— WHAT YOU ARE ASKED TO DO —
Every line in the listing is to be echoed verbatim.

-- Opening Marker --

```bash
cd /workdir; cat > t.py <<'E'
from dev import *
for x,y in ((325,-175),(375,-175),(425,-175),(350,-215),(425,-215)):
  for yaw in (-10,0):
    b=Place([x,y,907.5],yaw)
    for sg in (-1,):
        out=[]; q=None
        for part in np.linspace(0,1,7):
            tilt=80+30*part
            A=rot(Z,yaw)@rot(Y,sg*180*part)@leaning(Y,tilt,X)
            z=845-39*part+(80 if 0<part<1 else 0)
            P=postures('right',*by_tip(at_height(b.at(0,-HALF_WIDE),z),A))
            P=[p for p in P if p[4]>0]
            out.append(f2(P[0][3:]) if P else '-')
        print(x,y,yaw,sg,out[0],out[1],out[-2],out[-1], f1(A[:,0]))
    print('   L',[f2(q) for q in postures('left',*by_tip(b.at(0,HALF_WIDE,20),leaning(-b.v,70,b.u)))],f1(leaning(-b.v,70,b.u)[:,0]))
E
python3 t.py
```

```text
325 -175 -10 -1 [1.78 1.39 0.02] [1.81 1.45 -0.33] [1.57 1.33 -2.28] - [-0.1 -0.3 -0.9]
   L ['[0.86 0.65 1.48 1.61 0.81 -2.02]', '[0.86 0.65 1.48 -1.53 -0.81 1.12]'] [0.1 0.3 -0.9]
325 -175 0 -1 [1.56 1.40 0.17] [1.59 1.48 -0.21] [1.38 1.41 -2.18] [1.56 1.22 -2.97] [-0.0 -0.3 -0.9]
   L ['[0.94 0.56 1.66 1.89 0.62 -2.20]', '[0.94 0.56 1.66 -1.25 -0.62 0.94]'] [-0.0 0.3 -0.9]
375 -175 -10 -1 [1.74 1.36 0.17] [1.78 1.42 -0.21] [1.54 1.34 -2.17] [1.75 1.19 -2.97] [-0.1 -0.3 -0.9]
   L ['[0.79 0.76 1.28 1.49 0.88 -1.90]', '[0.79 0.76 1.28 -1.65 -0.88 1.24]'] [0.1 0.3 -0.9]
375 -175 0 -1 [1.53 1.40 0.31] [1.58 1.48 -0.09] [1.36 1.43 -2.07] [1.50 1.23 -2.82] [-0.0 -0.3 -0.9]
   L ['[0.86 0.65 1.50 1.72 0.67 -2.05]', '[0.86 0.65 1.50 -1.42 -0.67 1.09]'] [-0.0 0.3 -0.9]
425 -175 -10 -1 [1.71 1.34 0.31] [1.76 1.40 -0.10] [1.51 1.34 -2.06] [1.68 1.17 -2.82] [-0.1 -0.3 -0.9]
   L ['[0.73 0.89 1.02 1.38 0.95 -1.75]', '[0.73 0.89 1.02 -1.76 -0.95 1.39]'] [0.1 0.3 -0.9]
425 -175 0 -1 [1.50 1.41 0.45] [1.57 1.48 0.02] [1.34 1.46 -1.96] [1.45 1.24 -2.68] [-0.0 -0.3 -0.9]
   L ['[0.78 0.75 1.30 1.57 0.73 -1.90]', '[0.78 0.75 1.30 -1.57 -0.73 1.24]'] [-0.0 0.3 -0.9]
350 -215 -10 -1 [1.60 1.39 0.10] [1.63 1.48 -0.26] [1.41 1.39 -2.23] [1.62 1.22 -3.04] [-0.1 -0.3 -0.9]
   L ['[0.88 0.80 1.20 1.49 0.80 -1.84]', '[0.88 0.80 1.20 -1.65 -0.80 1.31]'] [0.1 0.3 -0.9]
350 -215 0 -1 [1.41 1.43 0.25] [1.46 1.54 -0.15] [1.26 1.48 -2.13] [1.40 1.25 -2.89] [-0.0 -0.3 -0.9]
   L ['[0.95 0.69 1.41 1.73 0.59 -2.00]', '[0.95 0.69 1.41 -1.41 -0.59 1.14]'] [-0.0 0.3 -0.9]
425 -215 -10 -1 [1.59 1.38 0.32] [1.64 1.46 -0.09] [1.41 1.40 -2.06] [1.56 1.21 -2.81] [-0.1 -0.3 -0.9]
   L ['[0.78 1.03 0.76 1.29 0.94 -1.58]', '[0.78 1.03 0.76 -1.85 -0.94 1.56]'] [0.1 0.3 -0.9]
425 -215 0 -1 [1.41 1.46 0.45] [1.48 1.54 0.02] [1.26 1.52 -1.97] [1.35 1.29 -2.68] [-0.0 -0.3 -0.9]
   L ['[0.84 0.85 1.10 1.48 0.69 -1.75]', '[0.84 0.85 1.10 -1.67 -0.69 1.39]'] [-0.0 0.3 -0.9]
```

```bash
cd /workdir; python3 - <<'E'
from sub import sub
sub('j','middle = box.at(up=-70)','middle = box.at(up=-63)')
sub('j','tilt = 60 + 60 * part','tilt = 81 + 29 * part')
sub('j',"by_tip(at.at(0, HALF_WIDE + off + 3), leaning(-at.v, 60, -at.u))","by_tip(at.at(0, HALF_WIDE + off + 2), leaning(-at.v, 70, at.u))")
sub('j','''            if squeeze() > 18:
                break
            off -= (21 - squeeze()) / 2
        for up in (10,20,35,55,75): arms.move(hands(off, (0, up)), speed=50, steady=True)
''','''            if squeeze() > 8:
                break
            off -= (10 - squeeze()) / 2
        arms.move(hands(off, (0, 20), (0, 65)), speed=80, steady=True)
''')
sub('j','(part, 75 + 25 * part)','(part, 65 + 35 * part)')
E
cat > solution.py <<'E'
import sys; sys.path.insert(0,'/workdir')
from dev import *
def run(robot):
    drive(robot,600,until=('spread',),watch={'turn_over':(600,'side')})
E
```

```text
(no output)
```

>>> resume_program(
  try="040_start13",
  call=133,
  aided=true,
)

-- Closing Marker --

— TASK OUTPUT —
```bash
cd /workdir; cat > t.py <<'E'
from dev import *
for x,y in ((325,-175),(375,-175),(425,-175),(350,-215),(425,-215)):
  for yaw in (-10,0):
    b=Place([x,y,907.5],yaw)
    for sg in (-1,):
        out=[]; q=None
        for part in np.linspace(0,1,7):
            tilt=80+30*part
            A=rot(Z,yaw)@rot(Y,sg*180*part)@leaning(Y,tilt,X)
            z=845-39*part+(80 if 0<part<1 else 0)
            P=postures('right',*by_tip(at_height(b.at(0,-HALF_WIDE),z),A))
            P=[p for p in P if p[4]>0]
            out.append(f2(P[0][3:]) if P else '-')
        print(x,y,yaw,sg,out[0],out[1],out[-2],out[-1], f1(A[:,0]))
    print('   L',[f2(q) for q in postures('left',*by_tip(b.at(0,HALF_WIDE,20),leaning(-b.v,70,b.u)))],f1(leaning(-b.v,70,b.u)[:,0]))
E
python3 t.py
```

```text
325 -175 -10 -1 [1.78 1.39 0.02] [1.81 1.45 -0.33] [1.57 1.33 -2.28] - [-0.1 -0.3 -0.9]
   L ['[0.86 0.65 1.48 1.61 0.81 -2.02]', '[0.86 0.65 1.48 -1.53 -0.81 1.12]'] [0.1 0.3 -0.9]
325 -175 0 -1 [1.56 1.40 0.17] [1.59 1.48 -0.21] [1.38 1.41 -2.18] [1.56 1.22 -2.97] [-0.0 -0.3 -0.9]
   L ['[0.94 0.56 1.66 1.89 0.62 -2.20]', '[0.94 0.56 1.66 -1.25 -0.62 0.94]'] [-0.0 0.3 -0.9]
375 -175 -10 -1 [1.74 1.36 0.17] [1.78 1.42 -0.21] [1.54 1.34 -2.17] [1.75 1.19 -2.97] [-0.1 -0.3 -0.9]
   L ['[0.79 0.76 1.28 1.49 0.88 -1.90]', '[0.79 0.76 1.28 -1.65 -0.88 1.24]'] [0.1 0.3 -0.9]
375 -175 0 -1 [1.53 1.40 0.31] [1.58 1.48 -0.09] [1.36 1.43 -2.07] [1.50 1.23 -2.82] [-0.0 -0.3 -0.9]
   L ['[0.86 0.65 1.50 1.72 0.67 -2.05]', '[0.86 0.65 1.50 -1.42 -0.67 1.09]'] [-0.0 0.3 -0.9]
425 -175 -10 -1 [1.71 1.34 0.31] [1.76 1.40 -0.10] [1.51 1.34 -2.06] [1.68 1.17 -2.82] [-0.1 -0.3 -0.9]
   L ['[0.73 0.89 1.02 1.38 0.95 -1.75]', '[0.73 0.89 1.02 -1.76 -0.95 1.39]'] [0.1 0.3 -0.9]
425 -175 0 -1 [1.50 1.41 0.45] [1.57 1.48 0.02] [1.34 1.46 -1.96] [1.45 1.24 -2.68] [-0.0 -0.3 -0.9]
   L ['[0.78 0.75 1.30 1.57 0.73 -1.90]', '[0.78 0.75 1.30 -1.57 -0.73 1.24]'] [-0.0 0.3 -0.9]
350 -215 -10 -1 [1.60 1.39 0.10] [1.63 1.48 -0.26] [1.41 1.39 -2.23] [1.62 1.22 -3.04] [-0.1 -0.3 -0.9]
   L ['[0.88 0.80 1.20 1.49 0.80 -1.84]', '[0.88 0.80 1.20 -1.65 -0.80 1.31]'] [0.1 0.3 -0.9]
350 -215 0 -1 [1.41 1.43 0.25] [1.46 1.54 -0.15] [1.26 1.48 -2.13] [1.40 1.25 -2.89] [-0.0 -0.3 -0.9]
   L ['[0.95 0.69 1.41 1.73 0.59 -2.00]', '[0.95 0.69 1.41 -1.41 -0.59 1.14]'] [-0.0 0.3 -0.9]
425 -215 -10 -1 [1.59 1.38 0.32] [1.64 1.46 -0.09] [1.41 1.40 -2.06] [1.56 1.21 -2.81] [-0.1 -0.3 -0.9]
   L ['[0.78 1.03 0.76 1.29 0.94 -1.58]', '[0.78 1.03 0.76 -1.85 -0.94 1.56]'] [0.1 0.3 -0.9]
425 -215 0 -1 [1.41 1.46 0.45] [1.48 1.54 0.02] [1.26 1.52 -1.97] [1.35 1.29 -2.68] [-0.0 -0.3 -0.9]
   L ['[0.84 0.85 1.10 1.48 0.69 -1.75]', '[0.84 0.85 1.10 -1.67 -0.69 1.39]'] [-0.0 0.3 -0.9]
```

```bash
cd /workdir; python3 - <<'E'
from sub import sub
sub('j','middle = box.at(up=-70)','middle = box.at(up=-63)')
sub('j','tilt = 60 + 60 * part','tilt = 81 + 29 * part')
sub('j',"by_tip(at.at(0, HALF_WIDE + off + 3), leaning(-at.v, 60, -at.u))","by_tip(at.at(0, HALF_WIDE + off + 2), leaning(-at.v, 70, at.u))")
sub('j','''            if squeeze() > 18:
                break
            off -= (21 - squeeze()) / 2
        for up in (10,20,35,55,75): arms.move(hands(off, (0, up)), speed=50, steady=True)
''','''            if squeeze() > 8:
                break
            off -= (10 - squeeze()) / 2
        arms.move(hands(off, (0, 20), (0, 65)), speed=80, steady=True)
''')
sub('j','(part, 75 + 25 * part)','(part, 65 + 35 * part)')
E
cat > solution.py <<'E'
import sys; sys.path.insert(0,'/workdir')
from dev import *
def run(robot):
    drive(robot,600,until=('spread',),watch={'turn_over':(600,'side')})
E
```

```text
(no output)
```

>>> resume_program(
  try="040_start13",
  call=133,
  aided=true,
)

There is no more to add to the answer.